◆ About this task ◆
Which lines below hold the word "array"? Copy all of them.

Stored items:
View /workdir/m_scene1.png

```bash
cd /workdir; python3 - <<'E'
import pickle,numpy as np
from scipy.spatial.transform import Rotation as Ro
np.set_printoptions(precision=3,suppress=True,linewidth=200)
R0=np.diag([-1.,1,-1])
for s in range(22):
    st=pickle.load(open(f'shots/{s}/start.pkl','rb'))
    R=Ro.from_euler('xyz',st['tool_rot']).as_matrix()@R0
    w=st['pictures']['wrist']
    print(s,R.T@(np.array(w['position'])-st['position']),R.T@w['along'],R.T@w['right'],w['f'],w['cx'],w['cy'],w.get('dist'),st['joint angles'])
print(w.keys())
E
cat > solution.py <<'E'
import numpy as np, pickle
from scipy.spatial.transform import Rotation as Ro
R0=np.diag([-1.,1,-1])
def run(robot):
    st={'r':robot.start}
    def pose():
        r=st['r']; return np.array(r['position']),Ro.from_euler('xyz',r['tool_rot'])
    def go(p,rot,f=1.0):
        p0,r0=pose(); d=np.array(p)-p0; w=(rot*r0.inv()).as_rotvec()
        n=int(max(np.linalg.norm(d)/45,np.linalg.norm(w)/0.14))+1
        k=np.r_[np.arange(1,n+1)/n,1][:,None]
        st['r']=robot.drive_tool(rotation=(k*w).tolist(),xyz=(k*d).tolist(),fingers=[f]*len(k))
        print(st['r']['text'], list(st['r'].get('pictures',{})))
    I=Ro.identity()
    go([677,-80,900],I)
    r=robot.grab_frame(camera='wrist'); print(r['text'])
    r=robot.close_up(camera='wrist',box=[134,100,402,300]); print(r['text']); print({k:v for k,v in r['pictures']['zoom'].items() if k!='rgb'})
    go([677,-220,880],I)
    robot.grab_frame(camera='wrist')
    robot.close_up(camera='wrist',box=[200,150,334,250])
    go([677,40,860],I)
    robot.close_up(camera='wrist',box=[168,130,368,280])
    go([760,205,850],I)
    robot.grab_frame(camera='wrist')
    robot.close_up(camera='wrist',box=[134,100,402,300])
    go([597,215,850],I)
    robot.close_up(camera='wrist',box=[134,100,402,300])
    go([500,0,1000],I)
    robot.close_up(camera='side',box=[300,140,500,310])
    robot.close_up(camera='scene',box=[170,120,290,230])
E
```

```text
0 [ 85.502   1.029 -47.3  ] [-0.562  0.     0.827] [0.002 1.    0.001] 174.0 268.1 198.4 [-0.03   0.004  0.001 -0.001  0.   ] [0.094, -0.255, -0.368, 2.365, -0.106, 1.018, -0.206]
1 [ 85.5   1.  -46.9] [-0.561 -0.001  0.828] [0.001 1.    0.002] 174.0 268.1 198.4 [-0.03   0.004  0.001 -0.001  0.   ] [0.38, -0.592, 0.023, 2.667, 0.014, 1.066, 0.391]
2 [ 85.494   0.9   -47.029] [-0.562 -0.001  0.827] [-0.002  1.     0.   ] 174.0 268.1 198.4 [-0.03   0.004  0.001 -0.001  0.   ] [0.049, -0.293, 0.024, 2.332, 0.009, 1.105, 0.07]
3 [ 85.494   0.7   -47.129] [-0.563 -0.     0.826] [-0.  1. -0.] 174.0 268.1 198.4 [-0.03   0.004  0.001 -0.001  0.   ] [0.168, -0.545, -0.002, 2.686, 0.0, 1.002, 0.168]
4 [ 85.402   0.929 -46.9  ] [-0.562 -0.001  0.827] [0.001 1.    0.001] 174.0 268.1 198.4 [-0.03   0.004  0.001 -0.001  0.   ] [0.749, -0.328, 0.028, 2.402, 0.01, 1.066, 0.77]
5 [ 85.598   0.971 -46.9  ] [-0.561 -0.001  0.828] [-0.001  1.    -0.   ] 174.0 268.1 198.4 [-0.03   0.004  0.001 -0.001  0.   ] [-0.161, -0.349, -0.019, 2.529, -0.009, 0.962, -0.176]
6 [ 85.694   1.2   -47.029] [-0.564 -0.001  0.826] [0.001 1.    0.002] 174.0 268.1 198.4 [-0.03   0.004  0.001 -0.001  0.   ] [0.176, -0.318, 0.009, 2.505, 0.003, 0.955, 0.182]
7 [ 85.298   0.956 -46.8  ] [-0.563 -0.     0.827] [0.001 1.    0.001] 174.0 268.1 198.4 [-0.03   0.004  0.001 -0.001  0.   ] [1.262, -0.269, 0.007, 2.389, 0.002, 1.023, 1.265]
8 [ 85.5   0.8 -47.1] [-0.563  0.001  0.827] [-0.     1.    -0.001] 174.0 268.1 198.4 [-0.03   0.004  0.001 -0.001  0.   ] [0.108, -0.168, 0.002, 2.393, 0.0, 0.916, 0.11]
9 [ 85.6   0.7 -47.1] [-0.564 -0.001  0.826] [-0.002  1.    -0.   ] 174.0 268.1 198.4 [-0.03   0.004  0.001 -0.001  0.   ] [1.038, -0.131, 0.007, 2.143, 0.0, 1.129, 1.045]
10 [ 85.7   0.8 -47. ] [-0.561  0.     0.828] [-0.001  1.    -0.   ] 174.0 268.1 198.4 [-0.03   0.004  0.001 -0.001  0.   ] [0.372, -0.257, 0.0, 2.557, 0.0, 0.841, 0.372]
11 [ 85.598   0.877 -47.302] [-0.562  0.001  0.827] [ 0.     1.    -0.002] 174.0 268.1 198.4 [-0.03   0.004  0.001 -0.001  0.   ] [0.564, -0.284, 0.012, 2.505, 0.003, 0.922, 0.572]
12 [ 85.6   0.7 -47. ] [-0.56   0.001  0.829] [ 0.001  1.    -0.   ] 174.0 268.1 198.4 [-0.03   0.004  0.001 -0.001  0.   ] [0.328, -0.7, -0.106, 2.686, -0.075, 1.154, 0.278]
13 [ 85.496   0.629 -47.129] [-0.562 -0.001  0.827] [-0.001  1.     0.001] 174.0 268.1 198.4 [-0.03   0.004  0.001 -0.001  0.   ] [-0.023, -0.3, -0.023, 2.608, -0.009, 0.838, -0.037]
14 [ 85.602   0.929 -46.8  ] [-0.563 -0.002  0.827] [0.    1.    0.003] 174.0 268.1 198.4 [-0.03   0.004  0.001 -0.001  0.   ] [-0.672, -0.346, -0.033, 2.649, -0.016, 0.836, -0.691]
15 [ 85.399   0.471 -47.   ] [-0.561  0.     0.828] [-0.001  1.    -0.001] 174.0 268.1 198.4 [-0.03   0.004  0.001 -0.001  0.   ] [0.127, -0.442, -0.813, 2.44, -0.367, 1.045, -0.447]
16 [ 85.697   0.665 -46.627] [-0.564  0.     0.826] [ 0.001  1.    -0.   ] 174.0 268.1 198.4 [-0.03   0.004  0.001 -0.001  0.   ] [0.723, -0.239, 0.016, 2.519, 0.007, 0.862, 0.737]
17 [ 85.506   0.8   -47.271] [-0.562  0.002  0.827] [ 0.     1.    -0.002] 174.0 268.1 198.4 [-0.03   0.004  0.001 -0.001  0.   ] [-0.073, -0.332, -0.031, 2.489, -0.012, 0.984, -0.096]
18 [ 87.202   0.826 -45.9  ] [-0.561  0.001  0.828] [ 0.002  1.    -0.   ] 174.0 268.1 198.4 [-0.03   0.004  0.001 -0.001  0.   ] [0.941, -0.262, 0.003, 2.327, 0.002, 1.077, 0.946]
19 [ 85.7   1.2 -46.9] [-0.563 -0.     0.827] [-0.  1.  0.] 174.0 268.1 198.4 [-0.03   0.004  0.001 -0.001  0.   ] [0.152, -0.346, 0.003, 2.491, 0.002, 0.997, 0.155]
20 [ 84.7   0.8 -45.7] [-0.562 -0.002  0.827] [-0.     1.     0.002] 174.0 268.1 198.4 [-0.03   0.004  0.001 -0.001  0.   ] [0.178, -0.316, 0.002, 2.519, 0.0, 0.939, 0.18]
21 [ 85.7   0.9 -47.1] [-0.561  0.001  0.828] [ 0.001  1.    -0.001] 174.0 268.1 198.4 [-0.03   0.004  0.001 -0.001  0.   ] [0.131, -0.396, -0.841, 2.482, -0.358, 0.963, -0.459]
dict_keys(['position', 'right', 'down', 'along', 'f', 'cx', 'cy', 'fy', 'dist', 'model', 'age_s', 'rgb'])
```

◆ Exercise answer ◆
    print(s,R.T@(np.array(w['position'])-st['position']),R.T@w['along'],R.T@w['right'],w['f'],w['cx'],w['cy'],w.get('dist'),st['joint angles'])
        r=st['r']; return np.array(r['position']),Ro.from_euler('xyz',r['tool_rot'])
        p0,r0=pose(); d=np.array(p)-p0; w=(rot*r0.inv()).as_rotvec()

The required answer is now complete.